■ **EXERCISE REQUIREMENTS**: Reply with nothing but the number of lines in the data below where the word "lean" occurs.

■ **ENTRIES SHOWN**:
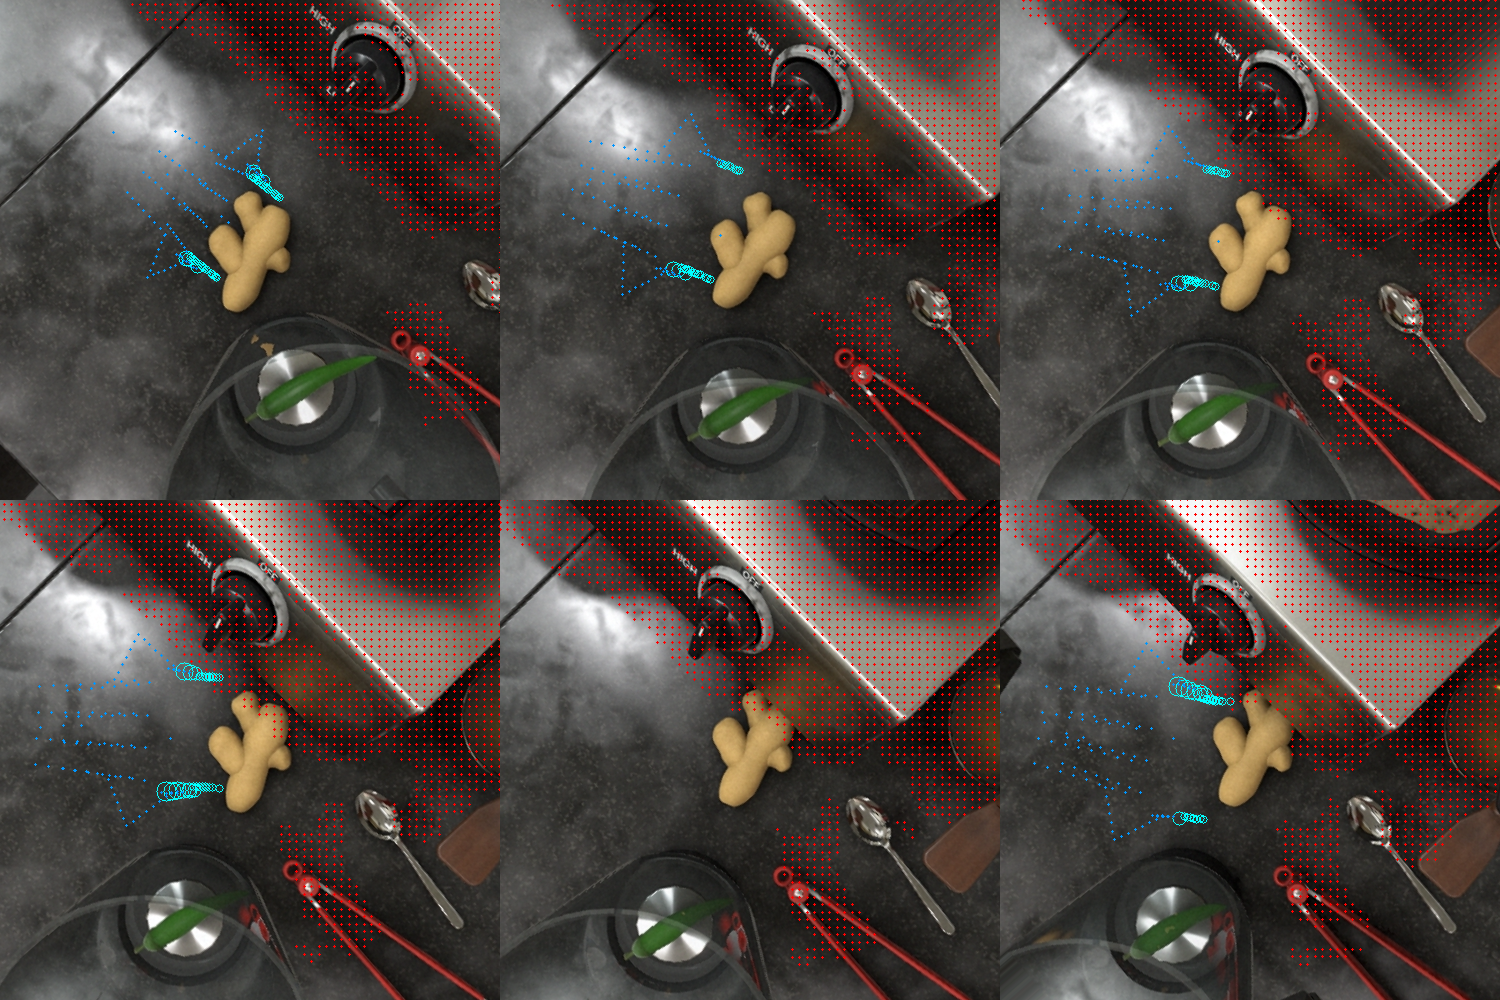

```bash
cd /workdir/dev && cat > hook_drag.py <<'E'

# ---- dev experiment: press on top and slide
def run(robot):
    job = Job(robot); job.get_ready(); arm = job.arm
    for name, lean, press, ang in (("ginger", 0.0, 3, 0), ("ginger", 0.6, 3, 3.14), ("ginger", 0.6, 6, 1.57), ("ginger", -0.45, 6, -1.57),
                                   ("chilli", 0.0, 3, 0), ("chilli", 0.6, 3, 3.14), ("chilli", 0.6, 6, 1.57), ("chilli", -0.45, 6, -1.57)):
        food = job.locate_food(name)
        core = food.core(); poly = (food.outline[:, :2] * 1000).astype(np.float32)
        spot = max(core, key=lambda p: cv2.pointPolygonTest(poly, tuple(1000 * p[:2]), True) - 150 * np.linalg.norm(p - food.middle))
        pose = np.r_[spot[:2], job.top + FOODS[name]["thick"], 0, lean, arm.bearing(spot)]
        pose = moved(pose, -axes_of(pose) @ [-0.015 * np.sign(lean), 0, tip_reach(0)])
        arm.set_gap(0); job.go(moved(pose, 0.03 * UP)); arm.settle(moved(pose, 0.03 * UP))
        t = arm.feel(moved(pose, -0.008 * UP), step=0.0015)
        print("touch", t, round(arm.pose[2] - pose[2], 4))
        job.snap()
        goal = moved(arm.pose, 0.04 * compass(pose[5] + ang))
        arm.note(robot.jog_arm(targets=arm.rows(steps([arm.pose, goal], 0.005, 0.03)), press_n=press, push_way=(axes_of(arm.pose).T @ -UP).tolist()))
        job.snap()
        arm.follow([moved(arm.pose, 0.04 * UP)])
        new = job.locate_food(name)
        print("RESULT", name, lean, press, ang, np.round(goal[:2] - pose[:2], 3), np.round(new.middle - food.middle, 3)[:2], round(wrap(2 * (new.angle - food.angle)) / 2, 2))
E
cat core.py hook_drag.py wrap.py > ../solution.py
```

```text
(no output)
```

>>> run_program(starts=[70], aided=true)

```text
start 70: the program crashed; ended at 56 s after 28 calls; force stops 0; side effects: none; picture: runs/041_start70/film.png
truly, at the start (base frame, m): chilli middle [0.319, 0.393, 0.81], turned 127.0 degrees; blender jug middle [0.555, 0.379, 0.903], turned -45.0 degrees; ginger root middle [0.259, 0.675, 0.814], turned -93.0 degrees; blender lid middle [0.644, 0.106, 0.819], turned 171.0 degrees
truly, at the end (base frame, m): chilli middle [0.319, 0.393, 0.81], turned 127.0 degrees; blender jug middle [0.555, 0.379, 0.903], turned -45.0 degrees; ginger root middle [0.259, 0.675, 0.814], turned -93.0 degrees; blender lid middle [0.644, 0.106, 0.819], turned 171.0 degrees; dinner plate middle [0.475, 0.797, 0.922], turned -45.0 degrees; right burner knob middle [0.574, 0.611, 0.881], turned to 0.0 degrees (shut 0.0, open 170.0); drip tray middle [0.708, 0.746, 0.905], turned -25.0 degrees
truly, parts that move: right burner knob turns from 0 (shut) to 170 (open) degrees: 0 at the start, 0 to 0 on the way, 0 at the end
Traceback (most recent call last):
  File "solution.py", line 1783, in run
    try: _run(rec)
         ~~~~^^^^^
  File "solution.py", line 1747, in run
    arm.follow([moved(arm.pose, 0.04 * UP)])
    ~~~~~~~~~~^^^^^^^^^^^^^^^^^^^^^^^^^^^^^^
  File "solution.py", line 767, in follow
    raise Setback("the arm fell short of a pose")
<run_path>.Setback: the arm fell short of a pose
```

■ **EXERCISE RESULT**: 4